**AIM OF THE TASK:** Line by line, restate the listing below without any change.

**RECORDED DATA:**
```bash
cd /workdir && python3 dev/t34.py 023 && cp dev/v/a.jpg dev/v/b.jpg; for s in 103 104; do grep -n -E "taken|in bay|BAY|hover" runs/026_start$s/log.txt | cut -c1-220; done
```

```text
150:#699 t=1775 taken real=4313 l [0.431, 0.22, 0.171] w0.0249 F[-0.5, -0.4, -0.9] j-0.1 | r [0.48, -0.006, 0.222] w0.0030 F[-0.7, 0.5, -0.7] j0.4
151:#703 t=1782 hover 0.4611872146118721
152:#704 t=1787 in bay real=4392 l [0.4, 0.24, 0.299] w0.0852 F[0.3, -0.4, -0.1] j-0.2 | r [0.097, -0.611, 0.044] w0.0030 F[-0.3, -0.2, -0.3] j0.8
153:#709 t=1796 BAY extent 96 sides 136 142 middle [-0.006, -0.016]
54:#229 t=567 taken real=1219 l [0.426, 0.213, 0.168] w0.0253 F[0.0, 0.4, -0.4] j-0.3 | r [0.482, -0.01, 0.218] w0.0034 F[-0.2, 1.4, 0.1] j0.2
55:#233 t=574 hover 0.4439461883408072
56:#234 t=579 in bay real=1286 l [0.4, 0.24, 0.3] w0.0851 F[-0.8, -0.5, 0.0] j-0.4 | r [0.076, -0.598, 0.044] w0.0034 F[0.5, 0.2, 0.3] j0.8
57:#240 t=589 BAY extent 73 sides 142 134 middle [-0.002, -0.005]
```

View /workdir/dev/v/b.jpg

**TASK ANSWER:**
```bash
cd /workdir && python3 dev/t34.py 023 && cp dev/v/a.jpg dev/v/b.jpg; for s in 103 104; do grep -n -E "taken|in bay|BAY|hover" runs/026_start$s/log.txt | cut -c1-220; done
```

```text
150:#699 t=1775 taken real=4313 l [0.431, 0.22, 0.171] w0.0249 F[-0.5, -0.4, -0.9] j-0.1 | r [0.48, -0.006, 0.222] w0.0030 F[-0.7, 0.5, -0.7] j0.4
151:#703 t=1782 hover 0.4611872146118721
152:#704 t=1787 in bay real=4392 l [0.4, 0.24, 0.299] w0.0852 F[0.3, -0.4, -0.1] j-0.2 | r [0.097, -0.611, 0.044] w0.0030 F[-0.3, -0.2, -0.3] j0.8
153:#709 t=1796 BAY extent 96 sides 136 142 middle [-0.006, -0.016]
54:#229 t=567 taken real=1219 l [0.426, 0.213, 0.168] w0.0253 F[0.0, 0.4, -0.4] j-0.3 | r [0.482, -0.01, 0.218] w0.0034 F[-0.2, 1.4, 0.1] j0.2
55:#233 t=574 hover 0.4439461883408072
56:#234 t=579 in bay real=1286 l [0.4, 0.24, 0.3] w0.0851 F[-0.8, -0.5, 0.0] j-0.4 | r [0.076, -0.598, 0.044] w0.0034 F[0.5, 0.2, 0.3] j0.8
57:#240 t=589 BAY extent 73 sides 142 134 middle [-0.002, -0.005]
```

View /workdir/dev/v/b.jpg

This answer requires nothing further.